Но теперь мне смутно вспоминается, что, вроде бы, начинала я о ином? О своём, например (времён Мясницкой улицы), непонимании политики в газетной карикатуре и о своём, опять-таки, сопротивлении сатире в «Путешествии Гулливера». Ясно, что даже в каком-нибудь путешествии Гули и Веры — и то должна была бы присутствовать какая-никакая сатира, с этим ведь ничего не поделаешь! Но я этого не понимала.
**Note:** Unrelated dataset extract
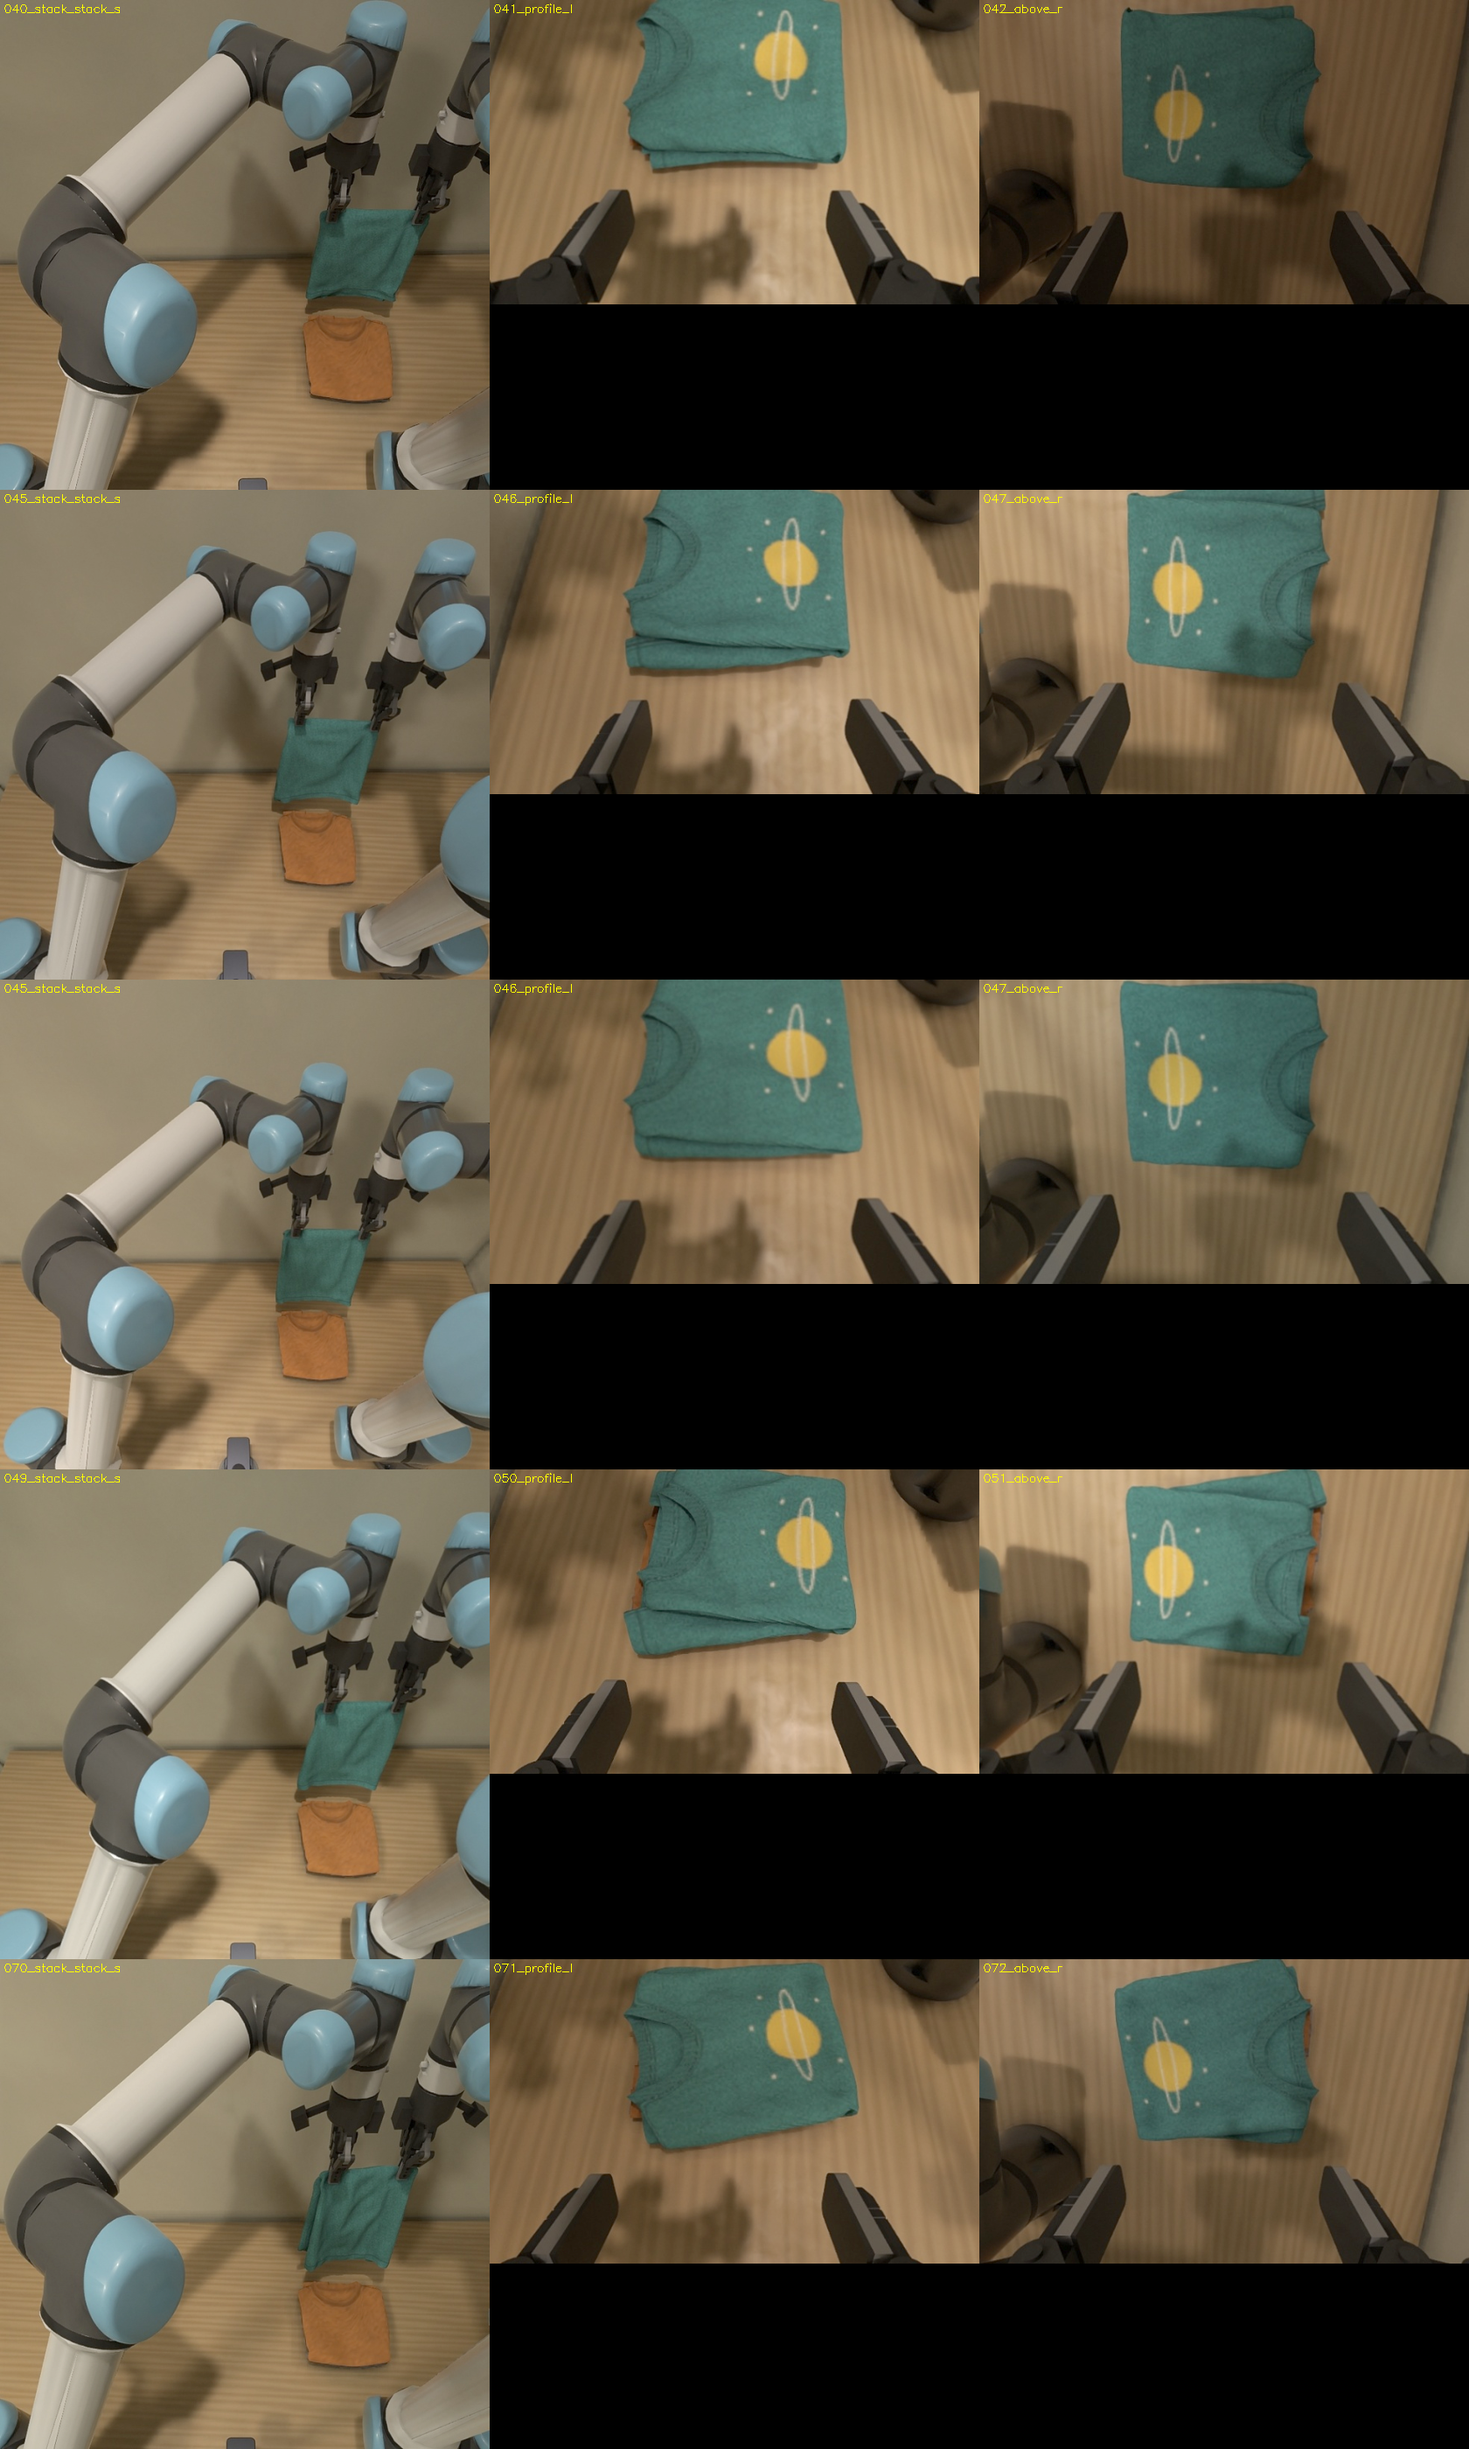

В тяжёлых формах эта моя особенность, правда, не сохранилась надолго. Постепенно старинная борьба тори с вигами, королей с парламентами, епископов с королями втянула и меня в свою орбиту. В подростковом возрасте я уже втравливала свою раннюю музу то в одно, то в другое политпредприятие, где «Торьям виги кажут фиги», где темнокожие беглые рабы прячутся на болоте от собак надсмотрщика и… мало ли ещё что происходит… От политики не уйдёшь хотя бы уж потому, что никогда не знаешь — где она начинается, а где кончается, и кончается ли она где-нибудь вообще. Но я и не помышляла о каком-нибудь бегстве от политики. Просто я сразу (хотя и невольно) отделила её для себя от сказки. И некоторое время это выглядело, как «навсегда».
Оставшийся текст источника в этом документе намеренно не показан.